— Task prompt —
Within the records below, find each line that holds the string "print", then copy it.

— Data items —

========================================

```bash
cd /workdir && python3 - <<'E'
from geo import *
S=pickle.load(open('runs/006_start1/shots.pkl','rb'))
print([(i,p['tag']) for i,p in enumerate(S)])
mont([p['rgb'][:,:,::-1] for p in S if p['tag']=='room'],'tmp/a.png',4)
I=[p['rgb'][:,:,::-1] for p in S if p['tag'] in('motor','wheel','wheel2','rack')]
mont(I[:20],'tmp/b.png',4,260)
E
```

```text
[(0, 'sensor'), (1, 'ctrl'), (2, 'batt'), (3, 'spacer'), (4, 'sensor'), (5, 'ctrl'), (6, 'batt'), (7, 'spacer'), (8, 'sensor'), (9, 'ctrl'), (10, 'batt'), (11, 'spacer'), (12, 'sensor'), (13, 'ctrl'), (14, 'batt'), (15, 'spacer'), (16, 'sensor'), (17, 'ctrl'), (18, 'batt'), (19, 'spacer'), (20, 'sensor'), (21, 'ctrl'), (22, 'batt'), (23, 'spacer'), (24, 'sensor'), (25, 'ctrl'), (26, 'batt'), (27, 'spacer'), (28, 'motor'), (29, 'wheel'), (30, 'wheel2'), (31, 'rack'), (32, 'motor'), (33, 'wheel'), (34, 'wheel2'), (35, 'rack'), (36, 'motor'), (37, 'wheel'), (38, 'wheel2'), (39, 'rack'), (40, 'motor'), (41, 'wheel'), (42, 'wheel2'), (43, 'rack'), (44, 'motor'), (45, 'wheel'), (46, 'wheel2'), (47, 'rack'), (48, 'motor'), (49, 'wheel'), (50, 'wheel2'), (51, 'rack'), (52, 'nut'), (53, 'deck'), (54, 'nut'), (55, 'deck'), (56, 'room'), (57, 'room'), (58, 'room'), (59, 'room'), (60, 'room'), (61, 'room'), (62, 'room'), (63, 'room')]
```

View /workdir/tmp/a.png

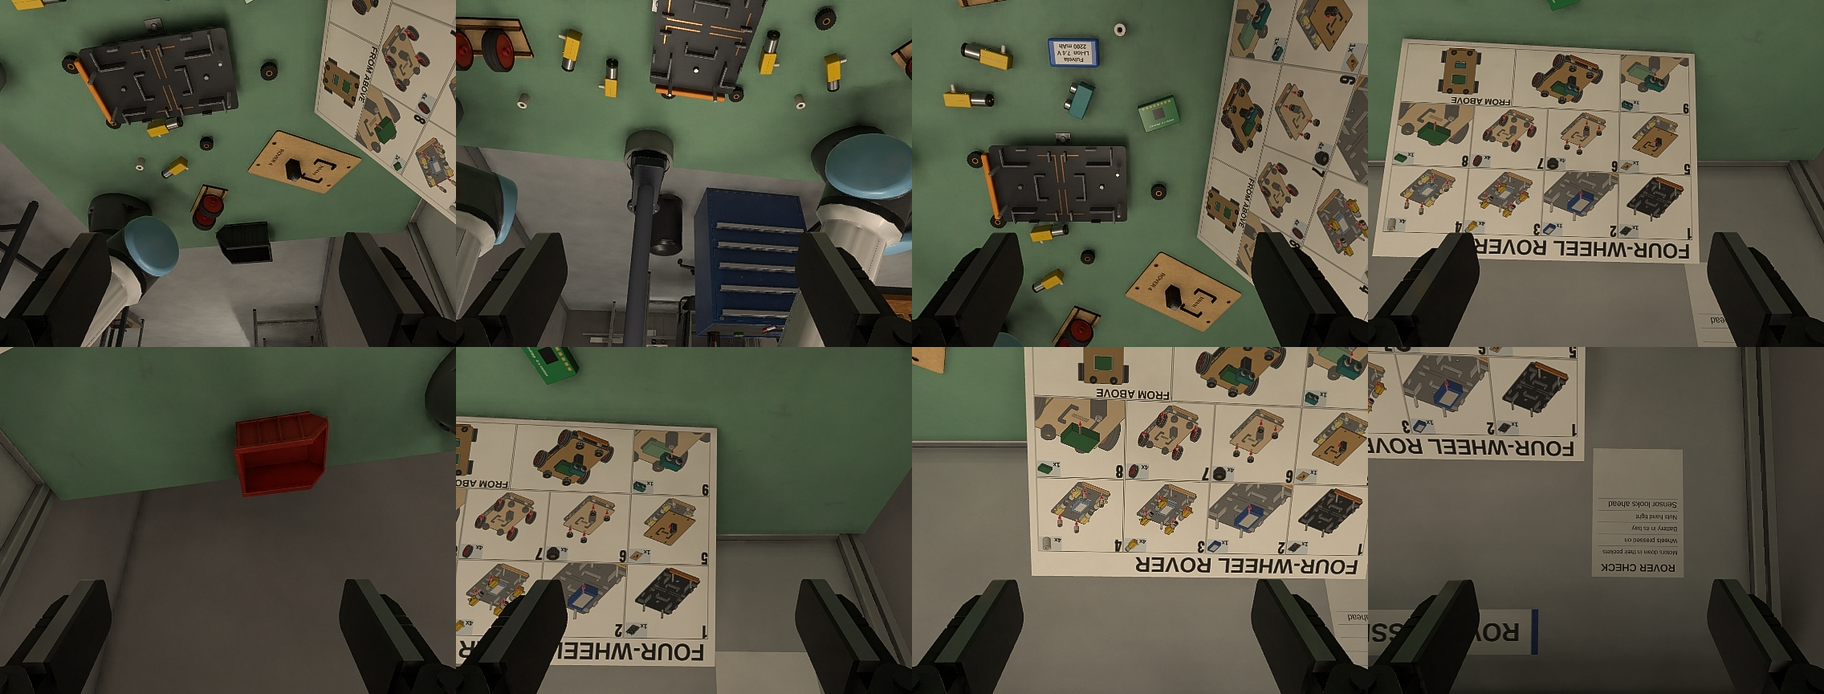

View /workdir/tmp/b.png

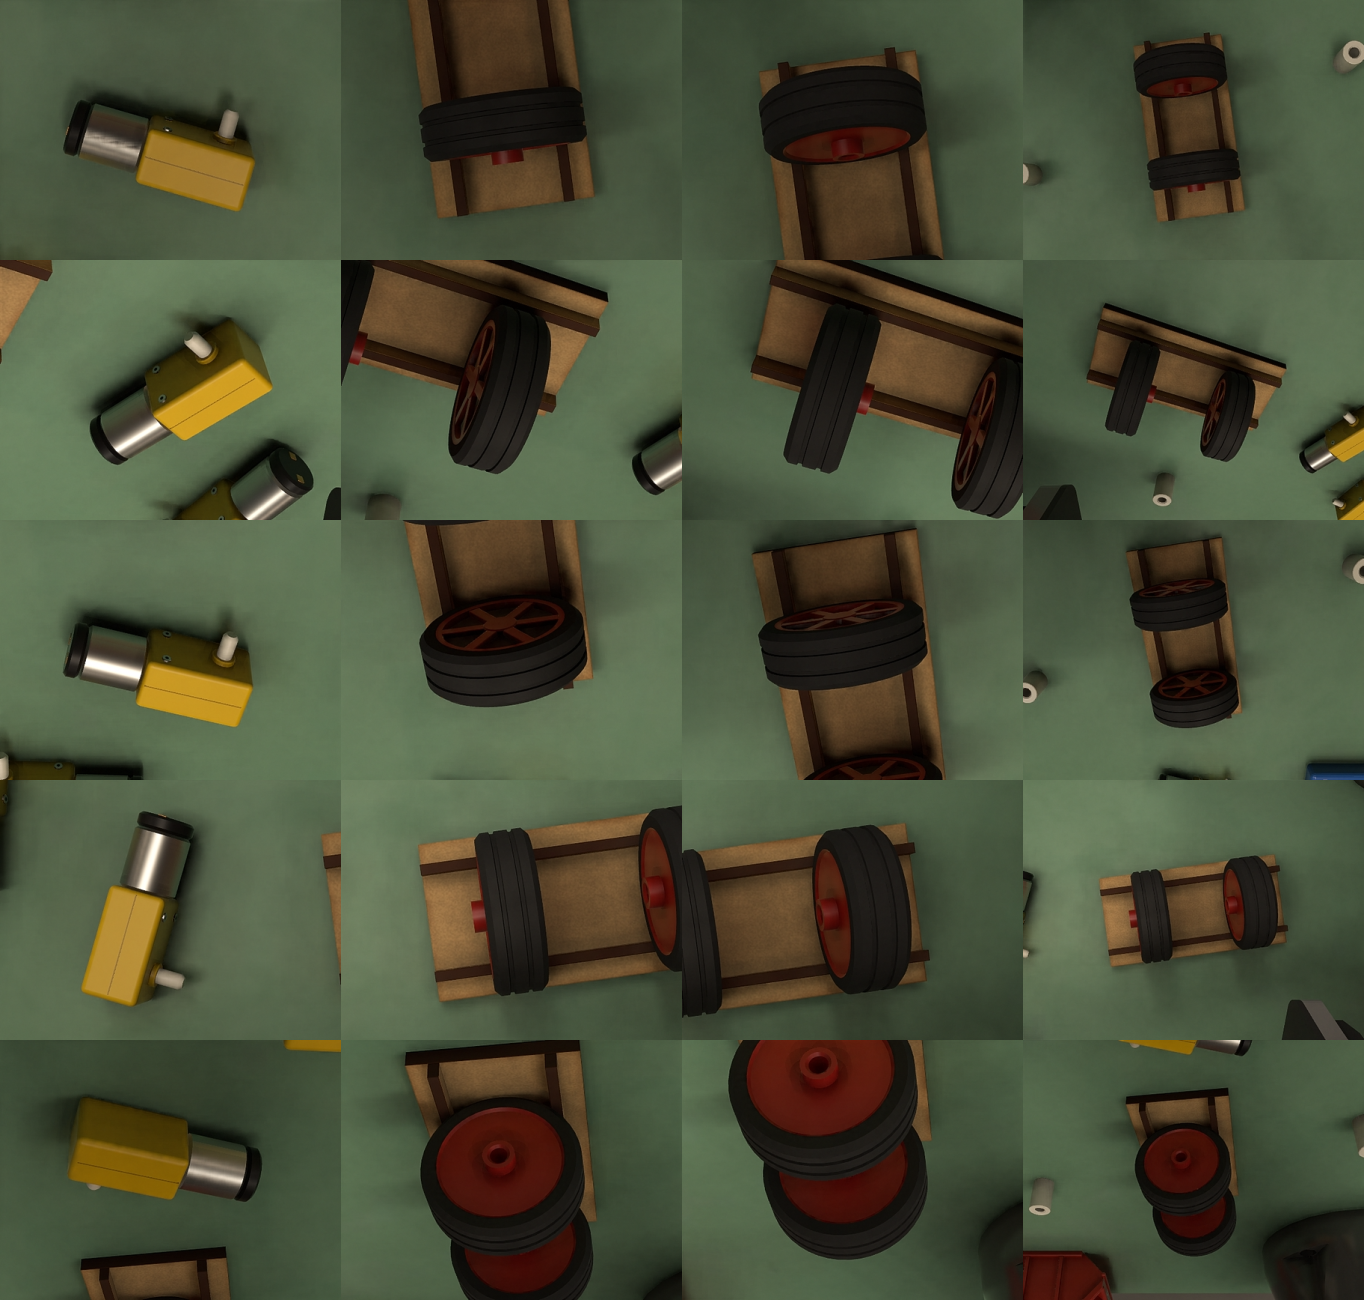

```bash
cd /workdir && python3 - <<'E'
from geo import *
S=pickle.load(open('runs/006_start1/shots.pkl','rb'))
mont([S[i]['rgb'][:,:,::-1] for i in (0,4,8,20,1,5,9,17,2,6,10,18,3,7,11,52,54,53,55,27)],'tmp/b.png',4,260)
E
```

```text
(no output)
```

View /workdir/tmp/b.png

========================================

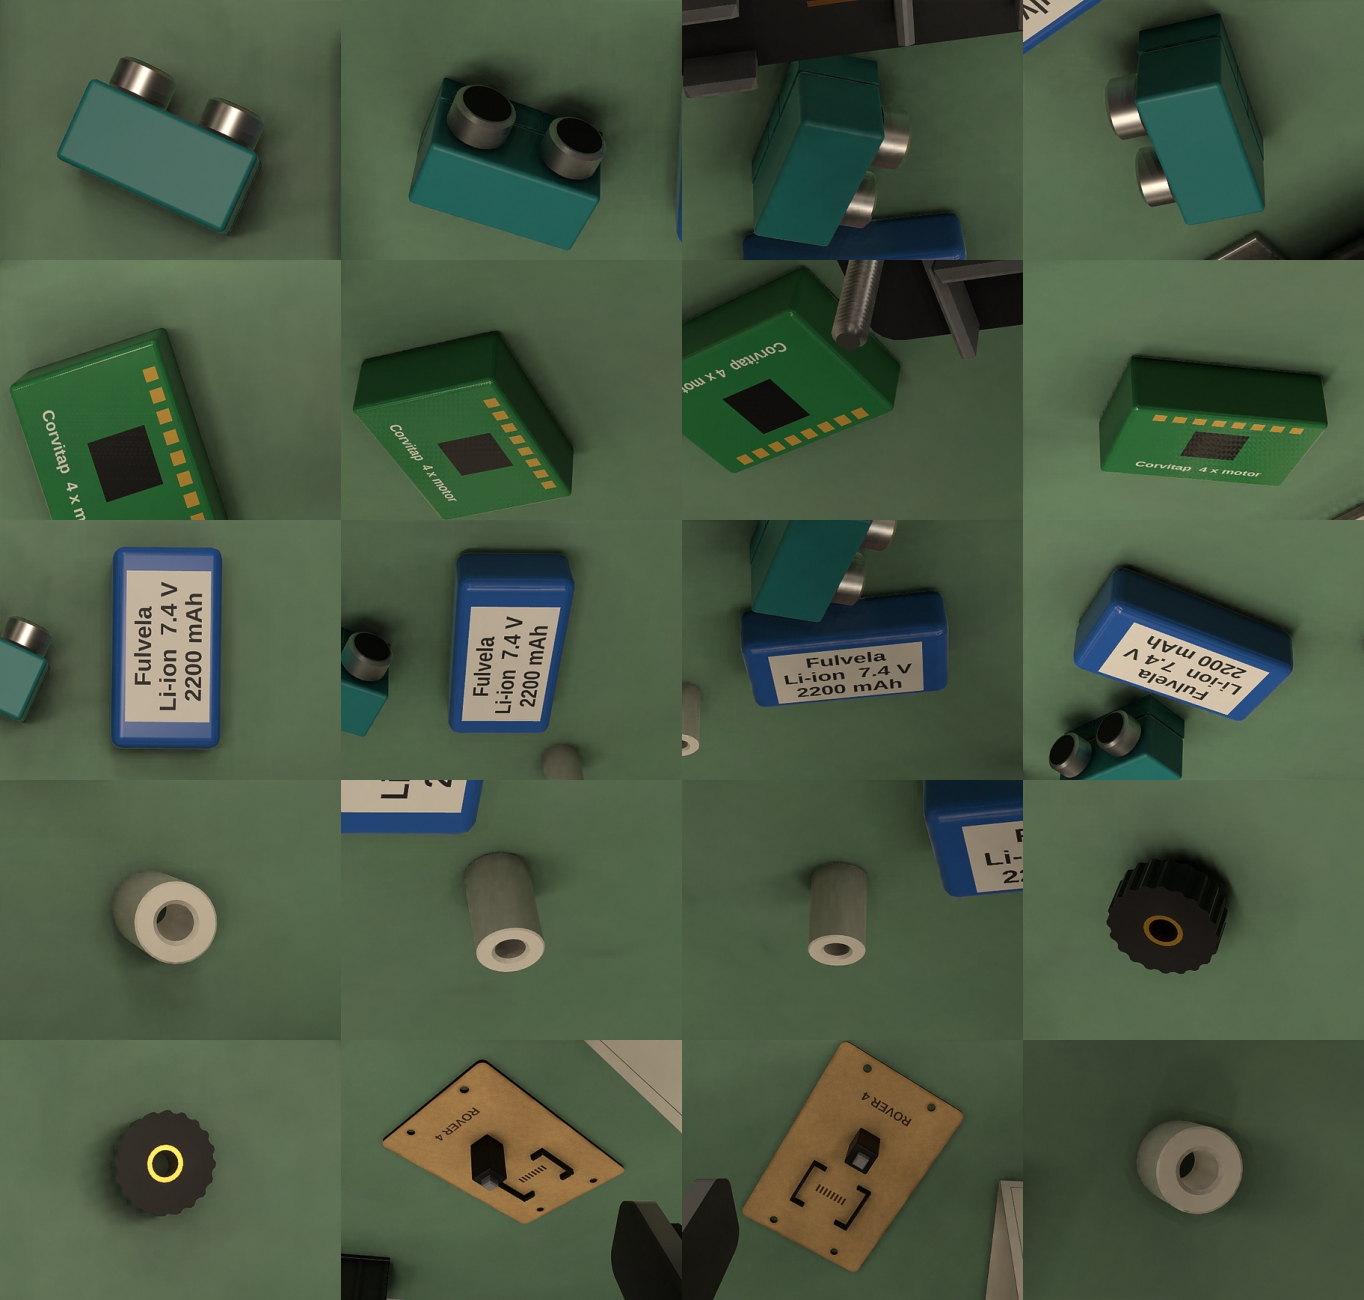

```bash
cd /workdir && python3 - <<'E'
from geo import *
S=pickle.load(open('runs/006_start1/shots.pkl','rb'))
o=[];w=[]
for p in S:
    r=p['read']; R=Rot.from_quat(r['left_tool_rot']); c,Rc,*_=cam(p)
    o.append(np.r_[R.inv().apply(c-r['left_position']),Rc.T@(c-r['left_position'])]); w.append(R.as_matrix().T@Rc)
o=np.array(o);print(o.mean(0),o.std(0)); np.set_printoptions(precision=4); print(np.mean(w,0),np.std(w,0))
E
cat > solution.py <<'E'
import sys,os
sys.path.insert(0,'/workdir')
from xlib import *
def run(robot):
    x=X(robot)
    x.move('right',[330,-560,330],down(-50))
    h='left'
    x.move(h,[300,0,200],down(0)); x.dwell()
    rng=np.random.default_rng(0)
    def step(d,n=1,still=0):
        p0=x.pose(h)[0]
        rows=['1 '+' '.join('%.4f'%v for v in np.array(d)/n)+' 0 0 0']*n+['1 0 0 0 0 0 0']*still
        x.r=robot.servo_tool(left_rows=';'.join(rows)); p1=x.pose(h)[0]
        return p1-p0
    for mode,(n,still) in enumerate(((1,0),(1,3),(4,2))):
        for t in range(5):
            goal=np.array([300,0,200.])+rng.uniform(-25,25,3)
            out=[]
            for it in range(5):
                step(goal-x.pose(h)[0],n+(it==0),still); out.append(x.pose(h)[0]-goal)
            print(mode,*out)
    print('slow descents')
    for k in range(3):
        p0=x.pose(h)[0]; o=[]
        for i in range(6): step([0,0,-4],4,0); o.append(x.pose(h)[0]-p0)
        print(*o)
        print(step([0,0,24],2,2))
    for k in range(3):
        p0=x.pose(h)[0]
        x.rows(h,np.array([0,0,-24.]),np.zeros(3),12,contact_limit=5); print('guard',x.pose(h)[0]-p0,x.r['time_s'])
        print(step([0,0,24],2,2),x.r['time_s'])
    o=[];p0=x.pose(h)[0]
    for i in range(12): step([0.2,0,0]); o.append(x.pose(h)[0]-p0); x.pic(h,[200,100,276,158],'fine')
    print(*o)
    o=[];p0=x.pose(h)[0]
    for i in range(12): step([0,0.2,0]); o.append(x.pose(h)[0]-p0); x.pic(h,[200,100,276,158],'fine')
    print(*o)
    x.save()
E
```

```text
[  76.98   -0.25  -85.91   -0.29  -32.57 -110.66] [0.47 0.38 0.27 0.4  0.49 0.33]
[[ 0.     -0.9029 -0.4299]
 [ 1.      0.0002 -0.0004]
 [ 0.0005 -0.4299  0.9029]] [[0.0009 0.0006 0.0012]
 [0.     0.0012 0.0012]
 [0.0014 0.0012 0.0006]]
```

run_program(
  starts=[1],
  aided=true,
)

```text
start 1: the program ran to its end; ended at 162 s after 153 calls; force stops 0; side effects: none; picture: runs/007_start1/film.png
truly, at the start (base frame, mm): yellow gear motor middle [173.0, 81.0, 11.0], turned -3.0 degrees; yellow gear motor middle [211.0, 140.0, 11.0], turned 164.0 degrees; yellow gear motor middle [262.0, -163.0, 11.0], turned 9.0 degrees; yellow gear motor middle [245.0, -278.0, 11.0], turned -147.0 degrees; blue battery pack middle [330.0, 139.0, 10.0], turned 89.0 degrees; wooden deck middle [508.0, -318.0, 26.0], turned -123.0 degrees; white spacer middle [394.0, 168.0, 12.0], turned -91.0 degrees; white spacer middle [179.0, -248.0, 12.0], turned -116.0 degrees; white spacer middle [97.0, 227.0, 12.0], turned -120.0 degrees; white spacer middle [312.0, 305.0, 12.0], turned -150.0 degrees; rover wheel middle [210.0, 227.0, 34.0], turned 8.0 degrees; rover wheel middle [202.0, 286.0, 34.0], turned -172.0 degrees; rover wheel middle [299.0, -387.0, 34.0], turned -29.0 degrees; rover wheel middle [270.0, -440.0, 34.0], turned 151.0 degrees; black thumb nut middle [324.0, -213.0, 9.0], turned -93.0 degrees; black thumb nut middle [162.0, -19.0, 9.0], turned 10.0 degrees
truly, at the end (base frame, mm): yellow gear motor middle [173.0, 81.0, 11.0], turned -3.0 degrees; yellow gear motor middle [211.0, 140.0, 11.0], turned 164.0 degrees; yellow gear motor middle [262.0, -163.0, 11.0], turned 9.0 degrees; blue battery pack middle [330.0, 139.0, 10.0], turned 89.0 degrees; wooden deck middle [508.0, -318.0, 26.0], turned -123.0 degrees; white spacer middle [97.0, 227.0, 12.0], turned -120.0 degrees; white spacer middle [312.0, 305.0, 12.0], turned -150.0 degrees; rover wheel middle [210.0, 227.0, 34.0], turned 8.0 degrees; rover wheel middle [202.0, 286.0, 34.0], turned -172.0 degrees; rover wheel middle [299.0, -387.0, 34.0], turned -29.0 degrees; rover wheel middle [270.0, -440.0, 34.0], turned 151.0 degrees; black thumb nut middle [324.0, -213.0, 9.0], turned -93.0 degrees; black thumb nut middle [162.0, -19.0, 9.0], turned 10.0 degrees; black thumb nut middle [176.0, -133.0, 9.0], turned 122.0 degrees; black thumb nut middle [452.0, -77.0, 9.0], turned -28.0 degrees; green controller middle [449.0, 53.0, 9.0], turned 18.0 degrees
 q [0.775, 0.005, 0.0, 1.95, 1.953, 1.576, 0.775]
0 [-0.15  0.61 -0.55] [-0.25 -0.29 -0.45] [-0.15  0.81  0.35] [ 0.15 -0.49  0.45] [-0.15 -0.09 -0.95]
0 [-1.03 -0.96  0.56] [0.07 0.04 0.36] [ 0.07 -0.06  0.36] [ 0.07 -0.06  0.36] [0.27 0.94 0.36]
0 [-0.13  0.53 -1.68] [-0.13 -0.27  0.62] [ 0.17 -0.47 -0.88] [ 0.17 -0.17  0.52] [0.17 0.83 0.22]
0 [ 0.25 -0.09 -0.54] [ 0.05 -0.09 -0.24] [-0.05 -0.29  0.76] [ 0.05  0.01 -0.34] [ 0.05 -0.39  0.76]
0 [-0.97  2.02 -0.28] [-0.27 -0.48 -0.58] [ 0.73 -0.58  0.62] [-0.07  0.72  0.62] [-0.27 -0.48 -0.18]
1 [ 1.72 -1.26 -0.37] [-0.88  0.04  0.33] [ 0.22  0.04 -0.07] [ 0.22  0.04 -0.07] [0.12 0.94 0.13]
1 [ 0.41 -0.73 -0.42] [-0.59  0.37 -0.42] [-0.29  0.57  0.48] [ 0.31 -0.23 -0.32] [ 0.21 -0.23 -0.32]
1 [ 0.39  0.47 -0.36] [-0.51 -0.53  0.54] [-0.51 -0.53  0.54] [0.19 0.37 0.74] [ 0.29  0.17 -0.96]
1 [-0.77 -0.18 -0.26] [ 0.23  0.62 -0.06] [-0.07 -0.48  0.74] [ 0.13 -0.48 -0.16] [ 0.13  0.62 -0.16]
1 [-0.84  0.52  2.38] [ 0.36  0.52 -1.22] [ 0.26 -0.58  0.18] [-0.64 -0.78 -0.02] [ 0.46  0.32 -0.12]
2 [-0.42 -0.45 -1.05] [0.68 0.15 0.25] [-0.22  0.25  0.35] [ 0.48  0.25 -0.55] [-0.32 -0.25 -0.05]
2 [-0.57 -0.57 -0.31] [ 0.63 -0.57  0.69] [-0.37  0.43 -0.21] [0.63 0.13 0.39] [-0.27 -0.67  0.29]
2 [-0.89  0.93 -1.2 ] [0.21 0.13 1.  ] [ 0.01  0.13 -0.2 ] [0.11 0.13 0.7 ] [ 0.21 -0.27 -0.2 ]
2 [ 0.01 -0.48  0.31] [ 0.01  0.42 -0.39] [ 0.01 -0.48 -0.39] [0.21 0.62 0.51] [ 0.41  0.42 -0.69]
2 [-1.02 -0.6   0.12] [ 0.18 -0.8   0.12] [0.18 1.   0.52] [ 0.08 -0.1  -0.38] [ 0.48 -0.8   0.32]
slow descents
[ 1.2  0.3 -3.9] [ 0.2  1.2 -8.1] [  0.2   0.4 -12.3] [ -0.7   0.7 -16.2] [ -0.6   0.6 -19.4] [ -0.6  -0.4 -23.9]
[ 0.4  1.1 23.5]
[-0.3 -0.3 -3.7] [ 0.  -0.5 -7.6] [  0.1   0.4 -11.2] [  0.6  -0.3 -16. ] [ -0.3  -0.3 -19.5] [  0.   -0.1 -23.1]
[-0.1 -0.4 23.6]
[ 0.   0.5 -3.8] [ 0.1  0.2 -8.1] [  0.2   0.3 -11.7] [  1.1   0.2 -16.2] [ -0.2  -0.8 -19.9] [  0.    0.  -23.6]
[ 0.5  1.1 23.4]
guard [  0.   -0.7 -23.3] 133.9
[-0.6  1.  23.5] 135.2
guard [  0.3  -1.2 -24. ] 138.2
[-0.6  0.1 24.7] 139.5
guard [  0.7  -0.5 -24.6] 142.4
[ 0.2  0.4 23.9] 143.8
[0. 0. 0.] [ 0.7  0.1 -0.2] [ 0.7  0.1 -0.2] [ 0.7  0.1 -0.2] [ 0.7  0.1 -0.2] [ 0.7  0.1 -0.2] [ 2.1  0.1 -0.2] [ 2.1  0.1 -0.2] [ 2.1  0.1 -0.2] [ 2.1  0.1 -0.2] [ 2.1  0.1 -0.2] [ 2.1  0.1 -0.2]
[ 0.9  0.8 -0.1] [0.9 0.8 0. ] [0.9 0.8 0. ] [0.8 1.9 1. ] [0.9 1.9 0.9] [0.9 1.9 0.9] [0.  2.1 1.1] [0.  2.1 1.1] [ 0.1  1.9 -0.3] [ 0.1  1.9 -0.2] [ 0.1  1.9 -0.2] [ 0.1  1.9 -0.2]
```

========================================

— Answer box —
print([(i,p['tag']) for i,p in enumerate(S)])
o=np.array(o);print(o.mean(0),o.std(0)); np.set_printoptions(precision=4); print(np.mean(w,0),np.std(w,0))
            print(mode,*out)
    print('slow descents')
        print(*o)
        print(step([0,0,24],2,2))
        x.rows(h,np.array([0,0,-24.]),np.zeros(3),12,contact_limit=5); print('guard',x.pose(h)[0]-p0,x.r['time_s'])
        print(step([0,0,24],2,2),x.r['time_s'])
    print(*o)
    print(*o)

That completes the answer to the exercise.